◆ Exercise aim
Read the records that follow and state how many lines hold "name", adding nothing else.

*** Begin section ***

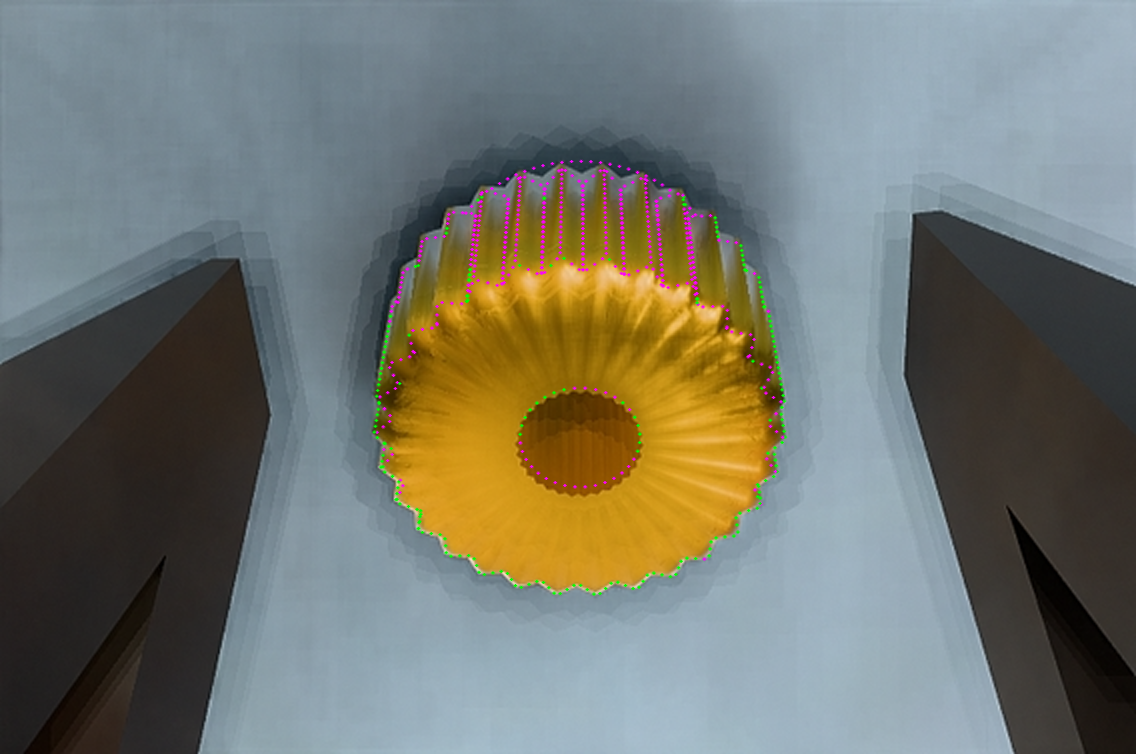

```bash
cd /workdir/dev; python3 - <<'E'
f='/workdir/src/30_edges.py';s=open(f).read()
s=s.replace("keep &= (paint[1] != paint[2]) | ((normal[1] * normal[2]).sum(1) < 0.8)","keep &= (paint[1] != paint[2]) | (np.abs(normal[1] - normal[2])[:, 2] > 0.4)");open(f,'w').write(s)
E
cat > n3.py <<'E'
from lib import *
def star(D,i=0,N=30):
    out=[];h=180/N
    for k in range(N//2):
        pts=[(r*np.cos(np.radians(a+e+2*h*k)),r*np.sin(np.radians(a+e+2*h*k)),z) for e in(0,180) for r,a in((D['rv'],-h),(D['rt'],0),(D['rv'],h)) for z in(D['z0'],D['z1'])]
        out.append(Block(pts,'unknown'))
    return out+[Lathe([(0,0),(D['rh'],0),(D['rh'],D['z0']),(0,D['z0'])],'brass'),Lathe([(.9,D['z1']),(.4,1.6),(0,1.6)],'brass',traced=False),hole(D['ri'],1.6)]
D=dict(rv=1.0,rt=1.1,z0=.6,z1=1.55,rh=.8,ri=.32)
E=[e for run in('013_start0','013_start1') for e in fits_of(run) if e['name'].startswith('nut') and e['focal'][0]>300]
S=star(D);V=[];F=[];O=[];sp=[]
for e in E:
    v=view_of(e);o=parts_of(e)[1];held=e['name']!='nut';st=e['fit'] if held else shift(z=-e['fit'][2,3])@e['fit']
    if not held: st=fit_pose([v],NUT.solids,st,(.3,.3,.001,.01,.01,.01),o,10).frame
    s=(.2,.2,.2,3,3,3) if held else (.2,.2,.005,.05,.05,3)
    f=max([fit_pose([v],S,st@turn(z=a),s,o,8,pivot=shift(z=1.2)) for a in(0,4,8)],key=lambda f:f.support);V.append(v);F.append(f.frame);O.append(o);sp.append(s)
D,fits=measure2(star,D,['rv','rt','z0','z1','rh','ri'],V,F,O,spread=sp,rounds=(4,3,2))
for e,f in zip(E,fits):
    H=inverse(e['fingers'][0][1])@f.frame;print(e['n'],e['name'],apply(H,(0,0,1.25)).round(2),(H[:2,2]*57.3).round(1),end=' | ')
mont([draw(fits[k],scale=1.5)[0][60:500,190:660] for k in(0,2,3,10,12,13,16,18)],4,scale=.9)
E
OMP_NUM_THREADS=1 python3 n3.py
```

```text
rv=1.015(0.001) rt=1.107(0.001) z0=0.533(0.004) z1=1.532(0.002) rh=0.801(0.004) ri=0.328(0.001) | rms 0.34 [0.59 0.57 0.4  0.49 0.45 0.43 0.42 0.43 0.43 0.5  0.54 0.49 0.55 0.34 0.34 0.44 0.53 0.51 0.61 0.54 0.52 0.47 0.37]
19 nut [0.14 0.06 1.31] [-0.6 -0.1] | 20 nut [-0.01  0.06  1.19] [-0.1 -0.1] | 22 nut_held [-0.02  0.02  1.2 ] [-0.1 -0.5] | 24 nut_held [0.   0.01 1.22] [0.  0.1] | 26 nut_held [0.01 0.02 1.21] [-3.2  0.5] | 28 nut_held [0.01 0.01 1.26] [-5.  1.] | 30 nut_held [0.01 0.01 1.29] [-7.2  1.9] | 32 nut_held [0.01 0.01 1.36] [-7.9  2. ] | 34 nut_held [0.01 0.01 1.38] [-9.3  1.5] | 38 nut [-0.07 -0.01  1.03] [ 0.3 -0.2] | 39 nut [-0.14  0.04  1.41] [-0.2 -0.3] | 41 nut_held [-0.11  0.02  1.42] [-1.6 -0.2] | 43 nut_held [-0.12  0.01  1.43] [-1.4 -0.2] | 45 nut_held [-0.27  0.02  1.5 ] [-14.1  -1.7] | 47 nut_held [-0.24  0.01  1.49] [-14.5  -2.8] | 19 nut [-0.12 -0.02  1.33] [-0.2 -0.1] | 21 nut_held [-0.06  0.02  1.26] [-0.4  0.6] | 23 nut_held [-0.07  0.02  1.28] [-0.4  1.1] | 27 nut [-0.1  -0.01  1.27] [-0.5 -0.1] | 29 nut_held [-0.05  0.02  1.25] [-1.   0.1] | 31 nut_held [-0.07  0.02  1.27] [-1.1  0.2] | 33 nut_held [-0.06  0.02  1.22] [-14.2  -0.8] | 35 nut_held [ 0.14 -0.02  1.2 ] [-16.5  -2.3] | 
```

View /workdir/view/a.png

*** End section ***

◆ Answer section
3